All idea and no emotion is a sad combination, doubly tragic in the absence of beauty.

To see if you agree that this artist successfully combines it all, see her website and come to her talk. It is part of the PSU Monday Night Lecture Series. Look for the sandwich board sign to find the room. Talk in Shattuck Hall, Room 212 or the Annex out front, 1914 SW Park Avenue, at the corner of SW Broadway and Hall on the PSU campus. 7:30PM Free


Structural engineers use calculation and models to help make sure things built up don't fall down. No guarantees though. It is very important that your project not become a case study in a book like Why Buildings Fall Down. This is especially relevant here where we face a very powerful earthquake every 300-600 years at the Cascadia subduction fault. The last earthquake was in about 1700. (If you are interested in earthquakes, and use the Firefox browser, take a look at eQuake Alert)

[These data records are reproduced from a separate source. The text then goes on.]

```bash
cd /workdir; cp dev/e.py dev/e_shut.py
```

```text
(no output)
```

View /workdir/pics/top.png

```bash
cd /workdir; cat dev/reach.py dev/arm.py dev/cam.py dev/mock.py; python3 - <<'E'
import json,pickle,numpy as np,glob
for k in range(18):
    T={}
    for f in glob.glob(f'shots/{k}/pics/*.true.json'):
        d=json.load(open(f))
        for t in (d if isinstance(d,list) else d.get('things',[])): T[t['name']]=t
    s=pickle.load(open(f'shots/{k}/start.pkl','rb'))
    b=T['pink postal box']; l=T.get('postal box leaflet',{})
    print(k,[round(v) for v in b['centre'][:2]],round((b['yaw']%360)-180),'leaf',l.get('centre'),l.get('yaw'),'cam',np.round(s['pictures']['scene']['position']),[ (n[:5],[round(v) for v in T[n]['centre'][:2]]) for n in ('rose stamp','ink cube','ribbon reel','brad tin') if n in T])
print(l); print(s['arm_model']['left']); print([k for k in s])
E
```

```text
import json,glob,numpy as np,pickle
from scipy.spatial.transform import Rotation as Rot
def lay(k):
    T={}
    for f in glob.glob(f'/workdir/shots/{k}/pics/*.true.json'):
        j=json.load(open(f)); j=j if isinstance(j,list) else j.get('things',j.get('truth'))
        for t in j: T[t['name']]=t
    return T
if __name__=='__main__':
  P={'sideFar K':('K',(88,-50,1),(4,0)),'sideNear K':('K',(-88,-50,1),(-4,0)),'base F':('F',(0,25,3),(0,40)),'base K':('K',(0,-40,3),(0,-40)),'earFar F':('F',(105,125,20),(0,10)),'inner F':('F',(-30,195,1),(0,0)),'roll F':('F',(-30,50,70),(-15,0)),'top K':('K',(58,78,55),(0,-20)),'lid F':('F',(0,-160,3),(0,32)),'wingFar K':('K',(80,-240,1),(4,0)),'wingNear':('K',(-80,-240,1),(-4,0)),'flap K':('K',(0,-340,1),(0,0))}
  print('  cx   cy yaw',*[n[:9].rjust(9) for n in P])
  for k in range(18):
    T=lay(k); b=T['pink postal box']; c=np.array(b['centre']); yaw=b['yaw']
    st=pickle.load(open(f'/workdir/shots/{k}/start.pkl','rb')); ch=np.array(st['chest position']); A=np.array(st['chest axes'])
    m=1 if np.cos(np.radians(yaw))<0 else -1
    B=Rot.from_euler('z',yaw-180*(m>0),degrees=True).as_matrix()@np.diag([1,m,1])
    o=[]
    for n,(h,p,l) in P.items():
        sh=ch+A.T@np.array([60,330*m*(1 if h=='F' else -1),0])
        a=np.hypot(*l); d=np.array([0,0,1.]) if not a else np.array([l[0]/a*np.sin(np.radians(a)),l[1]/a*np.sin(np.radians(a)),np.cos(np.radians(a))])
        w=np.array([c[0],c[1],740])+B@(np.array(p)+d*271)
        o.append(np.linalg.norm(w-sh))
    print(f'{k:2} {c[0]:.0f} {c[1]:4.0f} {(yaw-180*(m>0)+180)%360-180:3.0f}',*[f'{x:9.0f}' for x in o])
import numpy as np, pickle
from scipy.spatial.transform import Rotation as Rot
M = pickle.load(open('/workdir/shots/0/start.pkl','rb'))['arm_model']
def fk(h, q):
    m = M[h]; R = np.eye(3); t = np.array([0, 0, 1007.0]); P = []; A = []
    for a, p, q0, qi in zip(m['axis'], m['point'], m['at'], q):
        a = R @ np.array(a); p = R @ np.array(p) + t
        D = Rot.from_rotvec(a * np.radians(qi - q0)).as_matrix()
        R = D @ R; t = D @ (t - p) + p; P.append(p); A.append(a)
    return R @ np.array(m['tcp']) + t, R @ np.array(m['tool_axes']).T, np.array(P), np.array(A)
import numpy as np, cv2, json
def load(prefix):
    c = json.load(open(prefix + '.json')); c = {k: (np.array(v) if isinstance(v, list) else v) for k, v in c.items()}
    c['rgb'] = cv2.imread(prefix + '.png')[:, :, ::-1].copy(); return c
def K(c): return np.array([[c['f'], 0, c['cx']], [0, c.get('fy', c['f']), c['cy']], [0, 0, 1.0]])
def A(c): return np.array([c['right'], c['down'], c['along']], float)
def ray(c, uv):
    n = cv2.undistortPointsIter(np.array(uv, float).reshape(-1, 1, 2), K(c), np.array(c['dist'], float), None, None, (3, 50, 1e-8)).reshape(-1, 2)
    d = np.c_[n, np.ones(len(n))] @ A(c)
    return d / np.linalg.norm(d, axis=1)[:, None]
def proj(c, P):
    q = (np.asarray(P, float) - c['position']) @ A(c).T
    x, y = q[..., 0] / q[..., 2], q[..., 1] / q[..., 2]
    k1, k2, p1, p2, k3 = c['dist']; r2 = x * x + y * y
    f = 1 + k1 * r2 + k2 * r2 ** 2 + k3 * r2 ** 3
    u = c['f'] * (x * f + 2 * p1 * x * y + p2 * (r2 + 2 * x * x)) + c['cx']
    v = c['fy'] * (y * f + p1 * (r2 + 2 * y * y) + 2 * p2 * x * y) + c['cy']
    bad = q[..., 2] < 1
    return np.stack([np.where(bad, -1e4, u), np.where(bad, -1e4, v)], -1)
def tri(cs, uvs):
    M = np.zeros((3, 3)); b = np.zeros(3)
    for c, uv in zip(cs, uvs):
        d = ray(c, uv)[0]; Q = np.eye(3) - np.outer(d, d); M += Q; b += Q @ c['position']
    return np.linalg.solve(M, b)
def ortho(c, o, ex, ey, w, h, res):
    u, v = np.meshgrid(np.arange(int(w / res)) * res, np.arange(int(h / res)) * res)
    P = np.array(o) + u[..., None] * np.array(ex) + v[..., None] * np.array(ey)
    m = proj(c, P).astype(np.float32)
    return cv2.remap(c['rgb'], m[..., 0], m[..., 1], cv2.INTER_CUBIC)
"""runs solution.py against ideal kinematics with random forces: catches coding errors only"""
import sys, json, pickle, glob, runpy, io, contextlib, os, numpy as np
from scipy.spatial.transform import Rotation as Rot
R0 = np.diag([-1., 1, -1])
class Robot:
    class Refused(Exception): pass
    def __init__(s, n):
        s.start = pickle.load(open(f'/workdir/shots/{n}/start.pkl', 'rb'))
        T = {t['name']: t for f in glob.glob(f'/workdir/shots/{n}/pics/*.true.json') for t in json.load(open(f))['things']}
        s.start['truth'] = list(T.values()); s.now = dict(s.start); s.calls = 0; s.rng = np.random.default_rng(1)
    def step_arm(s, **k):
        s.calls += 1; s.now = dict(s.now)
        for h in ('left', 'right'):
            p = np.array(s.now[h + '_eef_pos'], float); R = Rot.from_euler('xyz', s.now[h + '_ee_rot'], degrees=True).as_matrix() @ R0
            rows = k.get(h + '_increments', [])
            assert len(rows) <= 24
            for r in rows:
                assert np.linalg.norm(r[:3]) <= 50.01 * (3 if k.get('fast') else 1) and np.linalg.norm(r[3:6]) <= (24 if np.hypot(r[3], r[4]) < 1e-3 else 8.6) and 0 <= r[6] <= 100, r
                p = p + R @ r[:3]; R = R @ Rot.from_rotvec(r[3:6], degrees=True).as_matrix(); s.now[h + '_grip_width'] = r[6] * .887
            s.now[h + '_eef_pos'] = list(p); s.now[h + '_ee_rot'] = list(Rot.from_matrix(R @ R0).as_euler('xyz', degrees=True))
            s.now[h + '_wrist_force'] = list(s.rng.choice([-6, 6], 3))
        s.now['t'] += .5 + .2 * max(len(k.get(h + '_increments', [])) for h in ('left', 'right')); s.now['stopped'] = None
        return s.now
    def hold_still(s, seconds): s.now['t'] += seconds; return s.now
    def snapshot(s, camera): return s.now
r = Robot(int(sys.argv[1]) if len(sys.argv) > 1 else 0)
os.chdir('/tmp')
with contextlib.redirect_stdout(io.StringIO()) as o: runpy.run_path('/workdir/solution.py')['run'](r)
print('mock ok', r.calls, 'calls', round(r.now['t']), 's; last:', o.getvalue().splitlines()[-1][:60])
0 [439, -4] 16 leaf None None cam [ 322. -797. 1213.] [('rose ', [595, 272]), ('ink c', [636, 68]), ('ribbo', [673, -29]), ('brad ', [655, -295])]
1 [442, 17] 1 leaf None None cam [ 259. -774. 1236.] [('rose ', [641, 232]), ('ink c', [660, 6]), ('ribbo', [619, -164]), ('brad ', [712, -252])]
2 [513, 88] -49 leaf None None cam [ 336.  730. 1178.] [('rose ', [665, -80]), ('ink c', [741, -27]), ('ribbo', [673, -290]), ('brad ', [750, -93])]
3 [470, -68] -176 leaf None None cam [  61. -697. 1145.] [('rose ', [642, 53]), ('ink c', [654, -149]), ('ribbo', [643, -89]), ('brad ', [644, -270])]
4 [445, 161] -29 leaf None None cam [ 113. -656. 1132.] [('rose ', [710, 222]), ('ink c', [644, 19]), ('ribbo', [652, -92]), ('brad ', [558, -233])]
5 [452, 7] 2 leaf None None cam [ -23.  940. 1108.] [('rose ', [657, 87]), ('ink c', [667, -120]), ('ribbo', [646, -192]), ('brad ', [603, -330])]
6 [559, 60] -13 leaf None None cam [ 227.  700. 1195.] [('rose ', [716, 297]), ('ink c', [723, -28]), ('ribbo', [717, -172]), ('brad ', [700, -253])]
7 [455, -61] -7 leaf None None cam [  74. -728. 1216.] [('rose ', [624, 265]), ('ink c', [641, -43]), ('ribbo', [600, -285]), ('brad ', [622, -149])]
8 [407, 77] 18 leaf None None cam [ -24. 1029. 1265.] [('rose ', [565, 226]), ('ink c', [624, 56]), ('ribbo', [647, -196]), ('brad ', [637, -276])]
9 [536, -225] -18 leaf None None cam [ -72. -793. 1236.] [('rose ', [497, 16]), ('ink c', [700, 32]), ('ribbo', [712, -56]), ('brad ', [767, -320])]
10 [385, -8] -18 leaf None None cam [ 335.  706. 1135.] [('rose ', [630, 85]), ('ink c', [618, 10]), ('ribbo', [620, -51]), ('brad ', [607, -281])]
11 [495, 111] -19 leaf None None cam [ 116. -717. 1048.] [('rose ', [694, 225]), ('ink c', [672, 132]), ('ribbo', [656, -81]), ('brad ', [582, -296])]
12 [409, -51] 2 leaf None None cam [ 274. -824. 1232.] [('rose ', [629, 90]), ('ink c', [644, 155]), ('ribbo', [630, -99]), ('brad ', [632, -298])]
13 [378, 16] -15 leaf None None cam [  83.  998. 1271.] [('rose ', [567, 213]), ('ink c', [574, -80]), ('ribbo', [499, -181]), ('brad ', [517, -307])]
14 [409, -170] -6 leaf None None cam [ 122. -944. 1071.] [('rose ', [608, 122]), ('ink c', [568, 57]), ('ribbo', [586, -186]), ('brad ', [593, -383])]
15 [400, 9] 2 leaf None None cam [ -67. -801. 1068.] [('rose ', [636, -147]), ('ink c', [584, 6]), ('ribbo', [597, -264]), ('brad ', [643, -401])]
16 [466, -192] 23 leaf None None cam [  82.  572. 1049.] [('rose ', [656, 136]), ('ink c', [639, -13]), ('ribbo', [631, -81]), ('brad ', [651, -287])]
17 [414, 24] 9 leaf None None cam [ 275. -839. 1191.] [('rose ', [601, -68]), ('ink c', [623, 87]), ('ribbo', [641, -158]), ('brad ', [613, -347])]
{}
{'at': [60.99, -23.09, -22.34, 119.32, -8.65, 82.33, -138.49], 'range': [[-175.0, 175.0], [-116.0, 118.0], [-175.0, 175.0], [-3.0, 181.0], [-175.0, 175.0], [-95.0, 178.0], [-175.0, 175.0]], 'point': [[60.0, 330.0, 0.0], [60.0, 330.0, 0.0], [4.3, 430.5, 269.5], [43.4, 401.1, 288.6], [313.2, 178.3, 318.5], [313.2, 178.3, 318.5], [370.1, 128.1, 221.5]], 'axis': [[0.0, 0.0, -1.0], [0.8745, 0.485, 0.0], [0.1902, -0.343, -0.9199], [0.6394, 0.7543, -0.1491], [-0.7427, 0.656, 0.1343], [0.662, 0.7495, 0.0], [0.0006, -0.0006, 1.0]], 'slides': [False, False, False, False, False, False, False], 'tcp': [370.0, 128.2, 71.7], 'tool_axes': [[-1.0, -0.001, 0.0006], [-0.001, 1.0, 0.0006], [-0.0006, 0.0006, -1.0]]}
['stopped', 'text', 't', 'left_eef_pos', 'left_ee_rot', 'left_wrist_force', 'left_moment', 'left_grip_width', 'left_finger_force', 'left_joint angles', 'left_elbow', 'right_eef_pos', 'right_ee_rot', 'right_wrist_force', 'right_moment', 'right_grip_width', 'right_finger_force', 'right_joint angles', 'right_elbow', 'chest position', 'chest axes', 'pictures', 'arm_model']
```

Tonight senior structural engineer Anne Monnier discusses her work at KPFF Consulting Engineers, the firm that does most of the structural engineering work for large buildings in Portland.

Monnier grew up in a Danish engineering family and took and engineering degree in Denmark. Her discussion reviews recent projects in the context of seismic, green and sustainable and her view of what we need to be focused on next.

So if you want to know how the 12 lane bridge over the Columbia River built on 150 feet of silt is going to perform in an earthquake while you are traveling over it on your bike or the light rail, this talk may engage your curiosity.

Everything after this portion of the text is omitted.